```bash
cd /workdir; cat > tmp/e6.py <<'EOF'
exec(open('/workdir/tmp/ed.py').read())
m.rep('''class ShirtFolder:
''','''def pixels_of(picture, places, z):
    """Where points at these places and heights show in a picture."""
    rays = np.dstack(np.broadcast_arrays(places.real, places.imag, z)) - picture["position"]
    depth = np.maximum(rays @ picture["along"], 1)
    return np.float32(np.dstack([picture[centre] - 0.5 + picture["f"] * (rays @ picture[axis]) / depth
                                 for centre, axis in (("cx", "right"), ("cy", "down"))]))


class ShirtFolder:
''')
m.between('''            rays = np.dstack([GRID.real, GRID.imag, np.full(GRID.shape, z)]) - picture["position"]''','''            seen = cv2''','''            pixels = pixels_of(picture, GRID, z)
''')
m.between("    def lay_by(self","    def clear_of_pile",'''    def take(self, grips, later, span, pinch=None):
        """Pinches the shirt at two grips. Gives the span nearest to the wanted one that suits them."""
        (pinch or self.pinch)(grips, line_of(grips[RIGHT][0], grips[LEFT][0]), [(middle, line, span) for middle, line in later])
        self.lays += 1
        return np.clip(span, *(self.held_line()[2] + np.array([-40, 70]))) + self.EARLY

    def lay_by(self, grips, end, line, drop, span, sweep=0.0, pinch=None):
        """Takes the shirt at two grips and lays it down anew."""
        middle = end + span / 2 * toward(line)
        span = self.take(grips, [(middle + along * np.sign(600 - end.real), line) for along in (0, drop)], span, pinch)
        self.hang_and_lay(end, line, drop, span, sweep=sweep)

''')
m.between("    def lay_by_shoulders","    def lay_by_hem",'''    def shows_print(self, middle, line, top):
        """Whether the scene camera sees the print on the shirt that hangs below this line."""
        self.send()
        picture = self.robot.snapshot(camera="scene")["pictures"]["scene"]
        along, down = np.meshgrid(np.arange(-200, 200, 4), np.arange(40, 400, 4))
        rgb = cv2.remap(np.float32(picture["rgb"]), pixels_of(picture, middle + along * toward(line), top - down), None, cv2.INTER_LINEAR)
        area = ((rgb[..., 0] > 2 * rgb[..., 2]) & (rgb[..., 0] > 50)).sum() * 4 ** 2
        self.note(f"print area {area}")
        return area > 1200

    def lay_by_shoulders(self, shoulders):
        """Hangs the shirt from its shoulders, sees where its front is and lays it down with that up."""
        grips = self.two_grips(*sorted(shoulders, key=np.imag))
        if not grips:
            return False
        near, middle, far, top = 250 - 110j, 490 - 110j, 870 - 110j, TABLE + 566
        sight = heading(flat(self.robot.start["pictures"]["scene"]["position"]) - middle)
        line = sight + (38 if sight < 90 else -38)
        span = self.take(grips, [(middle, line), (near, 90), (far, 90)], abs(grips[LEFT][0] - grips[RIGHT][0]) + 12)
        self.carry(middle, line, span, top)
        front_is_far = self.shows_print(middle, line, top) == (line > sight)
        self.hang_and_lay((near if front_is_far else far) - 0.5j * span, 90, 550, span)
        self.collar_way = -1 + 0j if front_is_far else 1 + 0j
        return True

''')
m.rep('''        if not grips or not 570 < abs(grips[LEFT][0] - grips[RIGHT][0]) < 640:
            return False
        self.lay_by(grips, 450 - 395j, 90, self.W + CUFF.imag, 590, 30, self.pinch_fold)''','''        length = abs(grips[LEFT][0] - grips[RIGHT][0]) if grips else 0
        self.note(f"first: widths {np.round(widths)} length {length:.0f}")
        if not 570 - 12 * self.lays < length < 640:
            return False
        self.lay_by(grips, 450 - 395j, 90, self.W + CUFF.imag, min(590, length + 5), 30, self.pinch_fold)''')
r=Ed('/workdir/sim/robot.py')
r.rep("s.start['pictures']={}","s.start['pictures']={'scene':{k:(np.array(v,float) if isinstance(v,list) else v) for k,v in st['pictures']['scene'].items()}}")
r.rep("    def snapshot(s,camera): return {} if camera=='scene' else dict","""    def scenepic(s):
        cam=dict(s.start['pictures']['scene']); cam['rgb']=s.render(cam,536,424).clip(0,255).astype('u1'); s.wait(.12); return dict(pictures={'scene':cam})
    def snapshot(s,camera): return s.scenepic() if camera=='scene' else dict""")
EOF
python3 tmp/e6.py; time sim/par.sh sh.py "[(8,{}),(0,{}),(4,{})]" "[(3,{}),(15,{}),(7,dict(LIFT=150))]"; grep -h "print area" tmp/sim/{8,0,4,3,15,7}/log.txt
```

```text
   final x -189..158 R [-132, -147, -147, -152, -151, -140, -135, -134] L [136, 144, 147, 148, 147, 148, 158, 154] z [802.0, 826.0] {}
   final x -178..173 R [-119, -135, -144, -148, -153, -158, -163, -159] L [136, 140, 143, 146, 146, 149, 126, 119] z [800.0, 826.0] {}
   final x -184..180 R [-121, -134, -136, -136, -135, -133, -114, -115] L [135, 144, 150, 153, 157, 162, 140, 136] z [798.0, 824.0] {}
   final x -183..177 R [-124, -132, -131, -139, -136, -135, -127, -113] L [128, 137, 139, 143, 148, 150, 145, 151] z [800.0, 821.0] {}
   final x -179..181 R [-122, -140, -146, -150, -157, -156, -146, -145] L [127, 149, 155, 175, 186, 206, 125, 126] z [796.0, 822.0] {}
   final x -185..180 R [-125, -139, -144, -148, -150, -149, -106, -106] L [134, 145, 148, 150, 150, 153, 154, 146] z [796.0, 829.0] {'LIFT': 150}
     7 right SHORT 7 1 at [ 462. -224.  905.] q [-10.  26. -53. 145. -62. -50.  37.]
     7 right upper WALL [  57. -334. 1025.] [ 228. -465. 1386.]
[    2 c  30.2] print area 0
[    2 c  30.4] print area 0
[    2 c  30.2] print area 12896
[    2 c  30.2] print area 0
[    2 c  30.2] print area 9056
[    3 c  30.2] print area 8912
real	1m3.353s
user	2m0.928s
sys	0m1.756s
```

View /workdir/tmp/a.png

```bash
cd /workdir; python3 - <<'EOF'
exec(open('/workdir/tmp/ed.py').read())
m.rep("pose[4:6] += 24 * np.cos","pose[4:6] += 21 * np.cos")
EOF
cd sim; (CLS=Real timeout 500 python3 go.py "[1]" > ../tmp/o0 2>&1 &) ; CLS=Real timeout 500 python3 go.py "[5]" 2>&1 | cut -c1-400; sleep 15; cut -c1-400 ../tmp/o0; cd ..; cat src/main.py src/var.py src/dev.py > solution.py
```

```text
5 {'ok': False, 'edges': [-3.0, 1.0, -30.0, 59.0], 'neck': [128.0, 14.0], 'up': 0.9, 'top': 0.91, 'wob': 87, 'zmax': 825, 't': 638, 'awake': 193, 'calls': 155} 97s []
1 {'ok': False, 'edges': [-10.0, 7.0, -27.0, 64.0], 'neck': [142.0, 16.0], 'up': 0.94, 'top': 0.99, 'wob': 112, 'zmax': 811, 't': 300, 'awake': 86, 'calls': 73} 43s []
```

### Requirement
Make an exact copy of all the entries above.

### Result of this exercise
```bash
cd /workdir; cat > tmp/e6.py <<'EOF'
exec(open('/workdir/tmp/ed.py').read())
m.rep('''class ShirtFolder:
''','''def pixels_of(picture, places, z):
    """Where points at these places and heights show in a picture."""
    rays = np.dstack(np.broadcast_arrays(places.real, places.imag, z)) - picture["position"]
    depth = np.maximum(rays @ picture["along"], 1)
    return np.float32(np.dstack([picture[centre] - 0.5 + picture["f"] * (rays @ picture[axis]) / depth
                                 for centre, axis in (("cx", "right"), ("cy", "down"))]))


class ShirtFolder:
''')
m.between('''            rays = np.dstack([GRID.real, GRID.imag, np.full(GRID.shape, z)]) - picture["position"]''','''            seen = cv2''','''            pixels = pixels_of(picture, GRID, z)
''')
m.between("    def lay_by(self","    def clear_of_pile",'''    def take(self, grips, later, span, pinch=None):
        """Pinches the shirt at two grips. Gives the span nearest to the wanted one that suits them."""
        (pinch or self.pinch)(grips, line_of(grips[RIGHT][0], grips[LEFT][0]), [(middle, line, span) for middle, line in later])
        self.lays += 1
        return np.clip(span, *(self.held_line()[2] + np.array([-40, 70]))) + self.EARLY

    def lay_by(self, grips, end, line, drop, span, sweep=0.0, pinch=None):
        """Takes the shirt at two grips and lays it down anew."""
        middle = end + span / 2 * toward(line)
        span = self.take(grips, [(middle + along * np.sign(600 - end.real), line) for along in (0, drop)], span, pinch)
        self.hang_and_lay(end, line, drop, span, sweep=sweep)

''')
m.between("    def lay_by_shoulders","    def lay_by_hem",'''    def shows_print(self, middle, line, top):
        """Whether the scene camera sees the print on the shirt that hangs below this line."""
        self.send()
        picture = self.robot.snapshot(camera="scene")["pictures"]["scene"]
        along, down = np.meshgrid(np.arange(-200, 200, 4), np.arange(40, 400, 4))
        rgb = cv2.remap(np.float32(picture["rgb"]), pixels_of(picture, middle + along * toward(line), top - down), None, cv2.INTER_LINEAR)
        area = ((rgb[..., 0] > 2 * rgb[..., 2]) & (rgb[..., 0] > 50)).sum() * 4 ** 2
        self.note(f"print area {area}")
        return area > 1200

    def lay_by_shoulders(self, shoulders):
        """Hangs the shirt from its shoulders, sees where its front is and lays it down with that up."""
        grips = self.two_grips(*sorted(shoulders, key=np.imag))
        if not grips:
            return False
        near, middle, far, top = 250 - 110j, 490 - 110j, 870 - 110j, TABLE + 566
        sight = heading(flat(self.robot.start["pictures"]["scene"]["position"]) - middle)
        line = sight + (38 if sight < 90 else -38)
        span = self.take(grips, [(middle, line), (near, 90), (far, 90)], abs(grips[LEFT][0] - grips[RIGHT][0]) + 12)
        self.carry(middle, line, span, top)
        front_is_far = self.shows_print(middle, line, top) == (line > sight)
        self.hang_and_lay((near if front_is_far else far) - 0.5j * span, 90, 550, span)
        self.collar_way = -1 + 0j if front_is_far else 1 + 0j
        return True

''')
m.rep('''        if not grips or not 570 < abs(grips[LEFT][0] - grips[RIGHT][0]) < 640:
            return False
        self.lay_by(grips, 450 - 395j, 90, self.W + CUFF.imag, 590, 30, self.pinch_fold)''','''        length = abs(grips[LEFT][0] - grips[RIGHT][0]) if grips else 0
        self.note(f"first: widths {np.round(widths)} length {length:.0f}")
        if not 570 - 12 * self.lays < length < 640:
            return False
        self.lay_by(grips, 450 - 395j, 90, self.W + CUFF.imag, min(590, length + 5), 30, self.pinch_fold)''')
r=Ed('/workdir/sim/robot.py')
r.rep("s.start['pictures']={}","s.start['pictures']={'scene':{k:(np.array(v,float) if isinstance(v,list) else v) for k,v in st['pictures']['scene'].items()}}")
r.rep("    def snapshot(s,camera): return {} if camera=='scene' else dict","""    def scenepic(s):
        cam=dict(s.start['pictures']['scene']); cam['rgb']=s.render(cam,536,424).clip(0,255).astype('u1'); s.wait(.12); return dict(pictures={'scene':cam})
    def snapshot(s,camera): return s.scenepic() if camera=='scene' else dict""")
EOF
python3 tmp/e6.py; time sim/par.sh sh.py "[(8,{}),(0,{}),(4,{})]" "[(3,{}),(15,{}),(7,dict(LIFT=150))]"; grep -h "print area" tmp/sim/{8,0,4,3,15,7}/log.txt
```

```text
   final x -189..158 R [-132, -147, -147, -152, -151, -140, -135, -134] L [136, 144, 147, 148, 147, 148, 158, 154] z [802.0, 826.0] {}
   final x -178..173 R [-119, -135, -144, -148, -153, -158, -163, -159] L [136, 140, 143, 146, 146, 149, 126, 119] z [800.0, 826.0] {}
   final x -184..180 R [-121, -134, -136, -136, -135, -133, -114, -115] L [135, 144, 150, 153, 157, 162, 140, 136] z [798.0, 824.0] {}
   final x -183..177 R [-124, -132, -131, -139, -136, -135, -127, -113] L [128, 137, 139, 143, 148, 150, 145, 151] z [800.0, 821.0] {}
   final x -179..181 R [-122, -140, -146, -150, -157, -156, -146, -145] L [127, 149, 155, 175, 186, 206, 125, 126] z [796.0, 822.0] {}
   final x -185..180 R [-125, -139, -144, -148, -150, -149, -106, -106] L [134, 145, 148, 150, 150, 153, 154, 146] z [796.0, 829.0] {'LIFT': 150}
     7 right SHORT 7 1 at [ 462. -224.  905.] q [-10.  26. -53. 145. -62. -50.  37.]
     7 right upper WALL [  57. -334. 1025.] [ 228. -465. 1386.]
[    2 c  30.2] print area 0
[    2 c  30.4] print area 0
[    2 c  30.2] print area 12896
[    2 c  30.2] print area 0
[    2 c  30.2] print area 9056
[    3 c  30.2] print area 8912
real	1m3.353s
user	2m0.928s
sys	0m1.756s
```

View /workdir/tmp/a.png

```bash
cd /workdir; python3 - <<'EOF'
exec(open('/workdir/tmp/ed.py').read())
m.rep("pose[4:6] += 24 * np.cos","pose[4:6] += 21 * np.cos")
EOF
cd sim; (CLS=Real timeout 500 python3 go.py "[1]" > ../tmp/o0 2>&1 &) ; CLS=Real timeout 500 python3 go.py "[5]" 2>&1 | cut -c1-400; sleep 15; cut -c1-400 ../tmp/o0; cd ..; cat src/main.py src/var.py src/dev.py > solution.py
```

```text
5 {'ok': False, 'edges': [-3.0, 1.0, -30.0, 59.0], 'neck': [128.0, 14.0], 'up': 0.9, 'top': 0.91, 'wob': 87, 'zmax': 825, 't': 638, 'awake': 193, 'calls': 155} 97s []
1 {'ok': False, 'edges': [-10.0, 7.0, -27.0, 64.0], 'neck': [142.0, 16.0], 'up': 0.94, 'top': 0.99, 'wob': 112, 'zmax': 811, 't': 300, 'awake': 86, 'calls': 73} 43s []
```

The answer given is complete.